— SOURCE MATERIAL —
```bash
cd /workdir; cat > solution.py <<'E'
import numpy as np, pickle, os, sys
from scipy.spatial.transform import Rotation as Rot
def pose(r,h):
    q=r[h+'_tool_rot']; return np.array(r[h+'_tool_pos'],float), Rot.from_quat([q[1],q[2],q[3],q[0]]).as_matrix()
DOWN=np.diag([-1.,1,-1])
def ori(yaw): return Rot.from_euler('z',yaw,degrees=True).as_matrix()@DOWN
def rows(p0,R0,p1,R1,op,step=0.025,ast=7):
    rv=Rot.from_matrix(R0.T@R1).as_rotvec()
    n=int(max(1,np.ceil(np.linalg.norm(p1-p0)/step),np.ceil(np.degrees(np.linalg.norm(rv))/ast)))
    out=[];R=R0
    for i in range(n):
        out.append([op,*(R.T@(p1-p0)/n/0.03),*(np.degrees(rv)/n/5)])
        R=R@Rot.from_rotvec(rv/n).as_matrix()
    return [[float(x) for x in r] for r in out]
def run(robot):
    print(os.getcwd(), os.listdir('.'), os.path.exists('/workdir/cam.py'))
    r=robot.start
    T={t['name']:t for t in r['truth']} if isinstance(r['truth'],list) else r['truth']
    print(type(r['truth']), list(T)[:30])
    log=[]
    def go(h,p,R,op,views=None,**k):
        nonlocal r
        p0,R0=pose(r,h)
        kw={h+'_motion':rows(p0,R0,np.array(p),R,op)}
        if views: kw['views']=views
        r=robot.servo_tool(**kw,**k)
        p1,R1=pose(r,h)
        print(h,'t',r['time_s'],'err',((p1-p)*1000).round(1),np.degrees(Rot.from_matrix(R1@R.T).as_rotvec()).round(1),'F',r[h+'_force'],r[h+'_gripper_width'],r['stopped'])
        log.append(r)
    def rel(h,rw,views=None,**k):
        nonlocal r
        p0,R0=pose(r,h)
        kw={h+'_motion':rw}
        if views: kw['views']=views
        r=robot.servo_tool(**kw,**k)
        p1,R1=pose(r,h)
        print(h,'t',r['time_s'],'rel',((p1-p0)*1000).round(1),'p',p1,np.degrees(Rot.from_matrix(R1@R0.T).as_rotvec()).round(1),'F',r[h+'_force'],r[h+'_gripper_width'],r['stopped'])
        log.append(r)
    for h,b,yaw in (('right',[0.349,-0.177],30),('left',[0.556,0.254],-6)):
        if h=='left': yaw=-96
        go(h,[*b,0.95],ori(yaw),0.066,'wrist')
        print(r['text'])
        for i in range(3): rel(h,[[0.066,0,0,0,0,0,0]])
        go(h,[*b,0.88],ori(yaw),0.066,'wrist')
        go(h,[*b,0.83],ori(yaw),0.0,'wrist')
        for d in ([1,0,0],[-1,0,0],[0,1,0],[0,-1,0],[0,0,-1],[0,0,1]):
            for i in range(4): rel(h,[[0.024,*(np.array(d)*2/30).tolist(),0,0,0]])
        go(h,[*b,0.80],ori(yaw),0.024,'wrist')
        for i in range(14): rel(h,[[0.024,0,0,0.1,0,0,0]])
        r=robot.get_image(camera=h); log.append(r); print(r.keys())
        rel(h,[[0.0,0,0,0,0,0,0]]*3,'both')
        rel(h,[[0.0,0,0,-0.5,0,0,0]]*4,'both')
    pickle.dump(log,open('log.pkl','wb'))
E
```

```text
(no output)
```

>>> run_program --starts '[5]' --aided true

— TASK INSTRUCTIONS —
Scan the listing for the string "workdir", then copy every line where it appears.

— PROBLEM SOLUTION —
cd /workdir; cat > solution.py <<'E'
    print(os.getcwd(), os.listdir('.'), os.path.exists('/workdir/cam.py'))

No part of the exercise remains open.